New word usage happens organically, naturally, virally, not by people begging, cajoling and campaigning for a word that almost nobody wants. That's the difference between coining a word and blooming it (my own neologism that won't catch on, based on past anti-ebook spammer Dan Bloom, who has, I see, moved on from trying to get newspapers and ebooks renamed to campaigning to get South Africa renamed "Mandelaland".)

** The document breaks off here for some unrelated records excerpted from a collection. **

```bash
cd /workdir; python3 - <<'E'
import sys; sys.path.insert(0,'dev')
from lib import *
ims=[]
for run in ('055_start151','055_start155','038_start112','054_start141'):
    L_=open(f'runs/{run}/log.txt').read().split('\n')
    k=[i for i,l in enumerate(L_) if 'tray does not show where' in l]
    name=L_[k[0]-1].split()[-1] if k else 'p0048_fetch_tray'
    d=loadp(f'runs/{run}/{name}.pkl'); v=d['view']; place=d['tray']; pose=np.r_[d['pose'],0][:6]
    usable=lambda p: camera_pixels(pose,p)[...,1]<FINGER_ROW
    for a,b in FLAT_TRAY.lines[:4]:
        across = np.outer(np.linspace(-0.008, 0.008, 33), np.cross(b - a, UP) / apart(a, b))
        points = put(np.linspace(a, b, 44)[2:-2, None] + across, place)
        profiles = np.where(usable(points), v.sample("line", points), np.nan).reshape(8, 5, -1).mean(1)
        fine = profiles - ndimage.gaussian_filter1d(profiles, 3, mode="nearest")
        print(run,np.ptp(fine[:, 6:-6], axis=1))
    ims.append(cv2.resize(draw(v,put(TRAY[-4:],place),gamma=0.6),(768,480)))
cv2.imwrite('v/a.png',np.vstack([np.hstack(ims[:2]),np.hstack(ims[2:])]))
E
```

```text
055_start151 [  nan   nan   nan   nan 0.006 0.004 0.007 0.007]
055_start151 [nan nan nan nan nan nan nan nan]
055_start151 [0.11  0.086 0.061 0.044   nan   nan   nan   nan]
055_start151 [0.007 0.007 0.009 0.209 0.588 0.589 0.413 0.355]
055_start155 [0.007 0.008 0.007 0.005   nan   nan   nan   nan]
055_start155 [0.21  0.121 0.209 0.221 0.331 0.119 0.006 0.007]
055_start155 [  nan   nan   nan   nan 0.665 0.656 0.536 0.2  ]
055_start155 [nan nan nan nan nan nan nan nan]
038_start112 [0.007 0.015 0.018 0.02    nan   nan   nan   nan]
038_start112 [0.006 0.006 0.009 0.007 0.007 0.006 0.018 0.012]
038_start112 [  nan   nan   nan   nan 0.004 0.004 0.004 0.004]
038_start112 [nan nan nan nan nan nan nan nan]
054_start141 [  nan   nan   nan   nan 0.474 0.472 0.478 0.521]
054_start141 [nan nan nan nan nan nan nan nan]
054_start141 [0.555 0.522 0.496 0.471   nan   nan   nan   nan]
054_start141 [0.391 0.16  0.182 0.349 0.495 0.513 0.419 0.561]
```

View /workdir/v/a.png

And your argument boils down to you and some others not liking this word (and becoming quite angry about it also). There's no campaign from our (us Liseusers) side, no begging (who would we beg?) and definitely no cajoling (but I will kick the shit out of you if you don't accept what I say ) And whose to say where a lot of words start? Maybe some do start because enough people want to use a certain word? I grew up in a place in England that in the early 80's appropriated 1920's gangster slang in several neighbourhoods (and nowhere beyond those neighbourhoods). Someone, somewhere in one of those neighbourhoods decided that the word 'moll' from 'gangster's moll', a word that was never truly used in England to describe anything, would now become a synonym for 'girlfriend'. For at least five years that word was used and then wasn't.

Shit, come to the North of England, pretty much anywhere in Lancashire or Yorkshire and you'll see all kinds of words that aren't in common usage anywhere else, even old English words that have fallen out of common usage.

Don't like the word Liseuse, fine, just don't use it. It's not like your Liseuse will explode if you don't call it a Liseuse.